Я кивнула в ответ на вопрос, уверенно свернув в коридоре налево. Оказавшись за желтой, чуть выцветшей, но чистой шторкой, закрывающей комнату от лишних глаз вместо двери, прерывисто вдохнула.
Не была в этом доме, наверно, уже лет десять. Сначала закружила бесконечная погоня за успехом, затем — брак, в который погрузилась с головой… А здесь все осталось по-прежнему, будто время остановилось, запечатав эту комнатку в одном мгновении. Не изменилась ни обстановка, ни самые мелкие детали. Даже старые часы на полке были все те же.
Но изменились мы.
Мне вдруг стало горько. Положив сумку на пол, я поспешила найти Васю, чтобы отогнать от себя это гнетущее чувство потери чего-то важного и невозвратимого.
Звуки возни раздавались с кухни. Я прошла туда и замерла на пороге, молча наблюдая за тем, как хлопочет подруга у плиты, над которой на веревочке сушились грибы, заполняя помещение своим характерным ароматом.
Вася обернулась ко мне:
— Сейчас поедим, а потом к твоим услугам все лучшие местные развлечения — огород и телевизор.
Я улыбнулась:
— А где все?
— Папа уехал на вахту, а мама в городе. Она нам такой запас еды оставила, что придется хорошенько постараться, чтобы все это съесть.
Я промолчала. Вася казалась сейчас энергичной и веселой, но под всем этим крылось то, что она старательно ото всех прятала.
Одиночество.
Мы поели, делясь последними незначительными новостями из жизни, обсуждая что-то нейтральное, совсем неважное. Потом подруга встала и сказала:
— Ты отдыхай, а я пойду на огород, надо картошку выкопать хоть немного. До сих пор не понимаю — на кой черт они ее сажают каждый год?!
Я усмехнулась:
— Кто знает, какие у нас с тобой будут развлечения в их возрасте? Может, тоже потянет к земле.
Вася рассмеялась, покачав головой. Отрицая, видимо, даже подобное предположение.
— Я с тобой, — вызвалась я решительно, тоже поднимаясь из-за стола.
Мы работали в основном молча, только изредка переговариваясь. И было в этом молчании что-то недосказанное, словно обе мы чувствовали, что надо сделать шаг к преодолению возникшей стены, но никто из нас не решался.

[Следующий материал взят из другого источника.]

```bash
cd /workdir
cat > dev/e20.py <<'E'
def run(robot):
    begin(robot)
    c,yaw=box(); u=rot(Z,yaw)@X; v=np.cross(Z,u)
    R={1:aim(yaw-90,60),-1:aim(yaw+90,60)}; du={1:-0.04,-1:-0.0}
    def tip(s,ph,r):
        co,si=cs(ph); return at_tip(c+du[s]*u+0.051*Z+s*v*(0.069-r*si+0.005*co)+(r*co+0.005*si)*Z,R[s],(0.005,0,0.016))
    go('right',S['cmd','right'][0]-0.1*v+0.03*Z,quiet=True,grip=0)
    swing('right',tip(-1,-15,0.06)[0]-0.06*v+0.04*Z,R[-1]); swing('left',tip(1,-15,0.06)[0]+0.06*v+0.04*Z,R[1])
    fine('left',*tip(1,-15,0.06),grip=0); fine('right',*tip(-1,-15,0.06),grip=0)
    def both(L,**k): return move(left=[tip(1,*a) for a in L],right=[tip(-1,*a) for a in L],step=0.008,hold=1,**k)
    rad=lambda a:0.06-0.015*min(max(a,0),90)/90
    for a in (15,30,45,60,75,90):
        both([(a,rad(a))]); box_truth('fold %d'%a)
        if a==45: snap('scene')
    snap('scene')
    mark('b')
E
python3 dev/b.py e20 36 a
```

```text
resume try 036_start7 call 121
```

С огорода вернулись под вечер. Поужинав, вышли с кружками чая на веранду, устроившись за деревянным столиком. От кружек шел пар, тонко струился аромат клюквы и ванили, проникая в нос, чудесным образом согревая не только тело, но и душу. Не торопясь начать разговор, я протянула руку к одинокому листику клена, застрявшему между досок стола, задумчиво погладила его пальцем.
Вася преодолела неловкость первой.
— Ты прости меня, Ник, — проговорила она сдавленно. — Все, что я тебе сказала тем утром…
— Давно простила, — перебила я.
— Нет, ты дослушай. Это все от зависти было…
Ее слова меня не удивили и не задели. Обхватив подмерзшими пальцами кружку, я молча ждала продолжения.
— Я тогда, если честно, даже какое-то злорадство испытала. Тебе ведь в жизни повезло куда больше меня… Мы хоть и учились вместе, а сложилось все совсем по-разному… У тебя гастроли были, востребованность… А я в итоге стала простым менеджером. Помнишь, как я о детях мечтала, о муже?..
Она с болью улыбнулась. Я вдруг подумала, что в этом действительно была какая-то горькая ирония. В то время как я хотела состояться как музыкант, Вася мечтала о семье. Так было всегда — столько, сколько я ее помнила. Но пока так и не случилось…
— Ты и замуж раньше меня выскочила, — продолжала она тихо. — Твоя жизнь мне казалась идеальной. У тебя было почти все, о чем я сама когда-то мечтала. Я завидовала, Ника, и мне за это очень стыдно.
Это была исповедь — простая, честная, без прикрас. И через всю эту речь невидимой, но ощутимой нитью стелилось ее чувство одиночества.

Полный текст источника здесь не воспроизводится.